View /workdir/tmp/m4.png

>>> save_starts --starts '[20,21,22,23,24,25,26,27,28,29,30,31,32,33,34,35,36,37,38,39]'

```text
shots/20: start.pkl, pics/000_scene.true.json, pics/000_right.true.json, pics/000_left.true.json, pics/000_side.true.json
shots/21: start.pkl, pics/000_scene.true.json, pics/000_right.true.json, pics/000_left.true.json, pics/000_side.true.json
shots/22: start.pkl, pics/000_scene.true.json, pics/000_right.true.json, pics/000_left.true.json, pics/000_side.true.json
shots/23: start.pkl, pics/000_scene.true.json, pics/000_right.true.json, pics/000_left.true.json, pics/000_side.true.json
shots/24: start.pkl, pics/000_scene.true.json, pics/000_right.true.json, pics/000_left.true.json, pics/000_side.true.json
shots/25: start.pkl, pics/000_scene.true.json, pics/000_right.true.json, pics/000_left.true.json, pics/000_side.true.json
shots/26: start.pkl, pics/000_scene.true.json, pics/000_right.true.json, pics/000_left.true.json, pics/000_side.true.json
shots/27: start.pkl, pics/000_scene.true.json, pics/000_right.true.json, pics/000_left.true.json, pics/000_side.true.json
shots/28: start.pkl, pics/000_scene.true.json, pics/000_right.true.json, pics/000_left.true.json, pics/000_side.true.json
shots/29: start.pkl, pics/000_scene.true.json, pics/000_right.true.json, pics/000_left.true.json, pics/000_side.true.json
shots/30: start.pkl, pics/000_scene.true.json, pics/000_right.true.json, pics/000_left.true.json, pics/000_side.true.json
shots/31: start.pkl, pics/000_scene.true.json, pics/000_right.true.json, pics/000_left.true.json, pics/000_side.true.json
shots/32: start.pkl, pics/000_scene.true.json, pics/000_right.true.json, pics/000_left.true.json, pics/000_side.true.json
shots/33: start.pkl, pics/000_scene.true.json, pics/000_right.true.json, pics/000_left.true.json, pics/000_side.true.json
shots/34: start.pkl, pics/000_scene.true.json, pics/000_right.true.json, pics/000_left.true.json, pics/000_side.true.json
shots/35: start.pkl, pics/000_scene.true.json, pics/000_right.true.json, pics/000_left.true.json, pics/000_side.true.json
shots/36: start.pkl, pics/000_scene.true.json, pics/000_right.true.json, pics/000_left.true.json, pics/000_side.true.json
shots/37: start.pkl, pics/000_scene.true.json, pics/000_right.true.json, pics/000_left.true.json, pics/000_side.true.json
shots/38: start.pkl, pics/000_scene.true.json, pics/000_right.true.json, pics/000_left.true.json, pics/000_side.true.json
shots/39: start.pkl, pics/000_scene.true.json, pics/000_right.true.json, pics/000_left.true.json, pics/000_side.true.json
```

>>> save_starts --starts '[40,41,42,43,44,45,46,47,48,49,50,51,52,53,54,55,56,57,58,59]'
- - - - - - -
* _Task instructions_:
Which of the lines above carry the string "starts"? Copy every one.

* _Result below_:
>>> save_starts --starts '[20,21,22,23,24,25,26,27,28,29,30,31,32,33,34,35,36,37,38,39]'
>>> save_starts --starts '[40,41,42,43,44,45,46,47,48,49,50,51,52,53,54,55,56,57,58,59]'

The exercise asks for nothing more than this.